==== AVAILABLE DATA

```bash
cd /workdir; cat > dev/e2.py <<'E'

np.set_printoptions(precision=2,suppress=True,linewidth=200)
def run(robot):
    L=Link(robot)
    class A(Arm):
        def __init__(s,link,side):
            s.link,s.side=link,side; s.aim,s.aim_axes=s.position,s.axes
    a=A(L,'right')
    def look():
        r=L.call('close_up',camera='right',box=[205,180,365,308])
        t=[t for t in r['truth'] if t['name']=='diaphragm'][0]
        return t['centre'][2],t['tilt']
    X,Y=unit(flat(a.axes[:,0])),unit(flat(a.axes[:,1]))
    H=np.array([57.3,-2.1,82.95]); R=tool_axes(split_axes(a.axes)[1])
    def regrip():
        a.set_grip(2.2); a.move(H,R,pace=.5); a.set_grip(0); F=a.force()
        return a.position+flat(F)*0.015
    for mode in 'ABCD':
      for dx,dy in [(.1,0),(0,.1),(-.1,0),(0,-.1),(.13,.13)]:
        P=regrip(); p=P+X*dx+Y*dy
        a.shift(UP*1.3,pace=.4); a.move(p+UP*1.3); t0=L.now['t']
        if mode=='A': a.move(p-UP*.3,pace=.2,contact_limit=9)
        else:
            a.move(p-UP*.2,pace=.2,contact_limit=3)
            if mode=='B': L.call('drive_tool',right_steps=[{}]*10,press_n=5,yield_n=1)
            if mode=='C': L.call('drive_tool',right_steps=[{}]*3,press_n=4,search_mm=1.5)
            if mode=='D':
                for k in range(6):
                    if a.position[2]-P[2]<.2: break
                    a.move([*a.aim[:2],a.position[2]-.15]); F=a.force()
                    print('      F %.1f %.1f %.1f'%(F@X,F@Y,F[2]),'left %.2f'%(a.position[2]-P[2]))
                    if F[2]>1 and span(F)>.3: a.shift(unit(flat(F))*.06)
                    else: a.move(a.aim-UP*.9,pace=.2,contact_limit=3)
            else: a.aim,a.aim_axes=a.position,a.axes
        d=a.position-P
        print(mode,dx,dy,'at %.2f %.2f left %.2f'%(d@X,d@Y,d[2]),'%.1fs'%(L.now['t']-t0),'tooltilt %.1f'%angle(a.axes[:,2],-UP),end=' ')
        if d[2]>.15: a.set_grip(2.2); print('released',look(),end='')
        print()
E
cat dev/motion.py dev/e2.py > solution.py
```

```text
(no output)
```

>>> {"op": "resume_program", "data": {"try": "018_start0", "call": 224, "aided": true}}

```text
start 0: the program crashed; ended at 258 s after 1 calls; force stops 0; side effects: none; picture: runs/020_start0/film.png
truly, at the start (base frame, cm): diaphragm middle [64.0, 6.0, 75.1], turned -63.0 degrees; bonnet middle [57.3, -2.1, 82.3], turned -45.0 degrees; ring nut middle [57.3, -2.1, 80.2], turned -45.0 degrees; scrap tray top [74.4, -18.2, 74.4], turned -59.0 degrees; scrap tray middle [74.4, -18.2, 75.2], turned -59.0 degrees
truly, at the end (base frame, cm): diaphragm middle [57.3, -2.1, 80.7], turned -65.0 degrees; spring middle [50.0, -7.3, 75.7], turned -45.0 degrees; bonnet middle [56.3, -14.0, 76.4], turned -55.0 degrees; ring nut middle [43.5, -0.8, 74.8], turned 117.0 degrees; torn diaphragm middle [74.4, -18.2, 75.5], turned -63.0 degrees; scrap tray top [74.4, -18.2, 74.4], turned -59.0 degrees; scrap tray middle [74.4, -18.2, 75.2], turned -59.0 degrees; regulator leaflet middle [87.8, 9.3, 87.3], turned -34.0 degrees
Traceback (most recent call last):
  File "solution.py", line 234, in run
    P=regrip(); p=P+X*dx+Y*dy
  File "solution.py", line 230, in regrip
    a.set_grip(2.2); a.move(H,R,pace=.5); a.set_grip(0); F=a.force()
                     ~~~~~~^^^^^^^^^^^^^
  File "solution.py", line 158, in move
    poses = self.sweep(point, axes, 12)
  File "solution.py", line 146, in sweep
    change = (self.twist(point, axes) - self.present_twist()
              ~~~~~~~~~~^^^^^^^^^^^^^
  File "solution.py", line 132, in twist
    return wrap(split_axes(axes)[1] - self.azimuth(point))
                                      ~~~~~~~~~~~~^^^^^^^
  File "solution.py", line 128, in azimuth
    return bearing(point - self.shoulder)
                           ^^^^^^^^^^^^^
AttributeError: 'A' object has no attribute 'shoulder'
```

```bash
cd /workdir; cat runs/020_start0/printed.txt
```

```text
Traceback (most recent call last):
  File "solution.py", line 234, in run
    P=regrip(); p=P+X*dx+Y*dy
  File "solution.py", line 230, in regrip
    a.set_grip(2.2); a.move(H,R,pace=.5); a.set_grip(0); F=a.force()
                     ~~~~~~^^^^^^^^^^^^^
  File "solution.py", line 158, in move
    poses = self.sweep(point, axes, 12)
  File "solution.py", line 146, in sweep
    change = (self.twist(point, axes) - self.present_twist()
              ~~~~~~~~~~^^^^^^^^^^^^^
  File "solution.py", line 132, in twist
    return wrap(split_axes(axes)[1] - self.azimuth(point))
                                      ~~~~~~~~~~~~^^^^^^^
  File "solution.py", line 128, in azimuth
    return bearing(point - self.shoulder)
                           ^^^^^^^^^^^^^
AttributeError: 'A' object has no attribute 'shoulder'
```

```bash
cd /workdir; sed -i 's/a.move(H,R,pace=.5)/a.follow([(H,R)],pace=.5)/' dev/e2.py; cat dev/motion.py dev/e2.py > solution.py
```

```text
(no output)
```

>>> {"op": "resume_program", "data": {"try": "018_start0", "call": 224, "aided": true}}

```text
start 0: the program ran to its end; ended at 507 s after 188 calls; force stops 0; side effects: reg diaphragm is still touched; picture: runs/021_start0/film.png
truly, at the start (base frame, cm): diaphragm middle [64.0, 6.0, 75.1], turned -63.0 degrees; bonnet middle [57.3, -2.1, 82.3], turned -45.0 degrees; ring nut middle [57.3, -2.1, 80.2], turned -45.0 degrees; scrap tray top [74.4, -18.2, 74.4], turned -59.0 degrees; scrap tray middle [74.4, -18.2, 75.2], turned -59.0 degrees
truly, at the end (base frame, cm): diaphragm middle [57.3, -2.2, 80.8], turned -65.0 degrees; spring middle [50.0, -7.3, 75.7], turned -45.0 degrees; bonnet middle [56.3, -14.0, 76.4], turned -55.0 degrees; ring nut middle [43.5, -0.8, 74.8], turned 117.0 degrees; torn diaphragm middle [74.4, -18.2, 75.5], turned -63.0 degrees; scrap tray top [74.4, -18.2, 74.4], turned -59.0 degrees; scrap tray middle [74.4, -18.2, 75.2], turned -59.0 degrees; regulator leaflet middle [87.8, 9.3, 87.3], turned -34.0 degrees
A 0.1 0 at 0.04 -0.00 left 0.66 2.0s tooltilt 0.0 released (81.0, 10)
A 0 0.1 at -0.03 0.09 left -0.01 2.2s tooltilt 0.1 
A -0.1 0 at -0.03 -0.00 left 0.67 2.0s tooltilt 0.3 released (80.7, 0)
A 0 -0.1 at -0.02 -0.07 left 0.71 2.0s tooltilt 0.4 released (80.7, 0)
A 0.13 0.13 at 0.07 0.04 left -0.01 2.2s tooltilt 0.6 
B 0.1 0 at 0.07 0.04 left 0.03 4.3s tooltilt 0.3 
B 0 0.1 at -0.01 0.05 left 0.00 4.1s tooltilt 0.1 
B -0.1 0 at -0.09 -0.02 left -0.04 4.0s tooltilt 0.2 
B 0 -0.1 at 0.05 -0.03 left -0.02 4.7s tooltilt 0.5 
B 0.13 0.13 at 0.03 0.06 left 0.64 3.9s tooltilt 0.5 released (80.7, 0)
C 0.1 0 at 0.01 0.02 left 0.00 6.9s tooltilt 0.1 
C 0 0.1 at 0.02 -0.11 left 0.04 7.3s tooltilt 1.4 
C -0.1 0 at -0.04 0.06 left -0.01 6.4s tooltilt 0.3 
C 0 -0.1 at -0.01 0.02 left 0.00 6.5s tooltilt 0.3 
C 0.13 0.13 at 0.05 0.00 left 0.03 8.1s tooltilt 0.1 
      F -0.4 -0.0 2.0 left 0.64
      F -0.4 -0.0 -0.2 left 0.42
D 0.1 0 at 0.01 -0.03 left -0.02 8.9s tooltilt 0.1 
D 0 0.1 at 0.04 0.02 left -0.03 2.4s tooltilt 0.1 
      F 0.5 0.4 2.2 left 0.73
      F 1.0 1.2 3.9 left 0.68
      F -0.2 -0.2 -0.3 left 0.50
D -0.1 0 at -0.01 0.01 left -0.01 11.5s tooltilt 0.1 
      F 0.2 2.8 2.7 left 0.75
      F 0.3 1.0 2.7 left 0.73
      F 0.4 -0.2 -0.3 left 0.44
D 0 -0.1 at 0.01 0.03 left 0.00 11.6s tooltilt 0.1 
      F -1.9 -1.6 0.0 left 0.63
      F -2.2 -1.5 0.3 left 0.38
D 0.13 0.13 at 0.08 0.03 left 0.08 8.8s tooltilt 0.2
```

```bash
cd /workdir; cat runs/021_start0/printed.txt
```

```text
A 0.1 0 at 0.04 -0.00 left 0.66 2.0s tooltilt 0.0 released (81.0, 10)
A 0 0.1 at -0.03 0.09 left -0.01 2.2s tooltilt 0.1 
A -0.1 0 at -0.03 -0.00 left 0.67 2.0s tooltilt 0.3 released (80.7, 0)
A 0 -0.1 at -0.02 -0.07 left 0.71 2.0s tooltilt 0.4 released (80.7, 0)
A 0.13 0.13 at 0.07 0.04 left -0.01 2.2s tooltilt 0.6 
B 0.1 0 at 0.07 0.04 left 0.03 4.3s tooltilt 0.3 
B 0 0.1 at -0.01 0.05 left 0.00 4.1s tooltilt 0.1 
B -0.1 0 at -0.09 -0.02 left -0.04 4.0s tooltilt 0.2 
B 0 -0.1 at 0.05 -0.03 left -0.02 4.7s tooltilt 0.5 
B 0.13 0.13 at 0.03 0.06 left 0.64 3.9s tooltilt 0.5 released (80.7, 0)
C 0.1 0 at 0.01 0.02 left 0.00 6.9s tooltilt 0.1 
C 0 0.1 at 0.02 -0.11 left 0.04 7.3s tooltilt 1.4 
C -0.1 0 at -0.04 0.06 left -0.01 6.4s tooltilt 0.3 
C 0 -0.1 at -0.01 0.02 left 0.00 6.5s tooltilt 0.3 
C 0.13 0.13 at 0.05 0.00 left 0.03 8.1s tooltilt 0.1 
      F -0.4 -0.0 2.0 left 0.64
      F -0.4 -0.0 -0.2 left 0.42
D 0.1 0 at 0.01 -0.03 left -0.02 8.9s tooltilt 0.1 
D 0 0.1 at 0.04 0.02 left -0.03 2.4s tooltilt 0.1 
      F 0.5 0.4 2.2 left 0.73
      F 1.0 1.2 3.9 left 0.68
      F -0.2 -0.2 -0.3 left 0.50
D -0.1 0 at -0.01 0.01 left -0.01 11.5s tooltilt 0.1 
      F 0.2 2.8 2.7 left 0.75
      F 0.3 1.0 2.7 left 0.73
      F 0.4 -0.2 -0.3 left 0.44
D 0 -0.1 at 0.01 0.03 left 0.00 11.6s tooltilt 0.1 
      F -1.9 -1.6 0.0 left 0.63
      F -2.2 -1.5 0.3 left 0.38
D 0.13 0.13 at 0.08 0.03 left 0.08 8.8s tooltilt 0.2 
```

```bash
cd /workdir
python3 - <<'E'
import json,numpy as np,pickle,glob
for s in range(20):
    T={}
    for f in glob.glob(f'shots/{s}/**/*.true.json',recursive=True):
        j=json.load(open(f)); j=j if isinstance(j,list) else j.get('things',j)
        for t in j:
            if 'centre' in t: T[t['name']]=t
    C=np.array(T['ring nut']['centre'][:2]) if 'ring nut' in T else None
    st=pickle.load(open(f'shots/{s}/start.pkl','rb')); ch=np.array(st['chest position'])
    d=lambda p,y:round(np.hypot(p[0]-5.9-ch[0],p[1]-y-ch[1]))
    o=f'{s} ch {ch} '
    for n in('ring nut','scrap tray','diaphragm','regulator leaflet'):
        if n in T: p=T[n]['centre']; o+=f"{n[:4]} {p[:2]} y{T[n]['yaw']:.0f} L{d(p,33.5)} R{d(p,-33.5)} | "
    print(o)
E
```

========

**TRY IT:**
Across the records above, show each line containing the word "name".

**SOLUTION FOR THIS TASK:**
        t=[t for t in r['truth'] if t['name']=='diaphragm'][0]
            if 'centre' in t: T[t['name']]=t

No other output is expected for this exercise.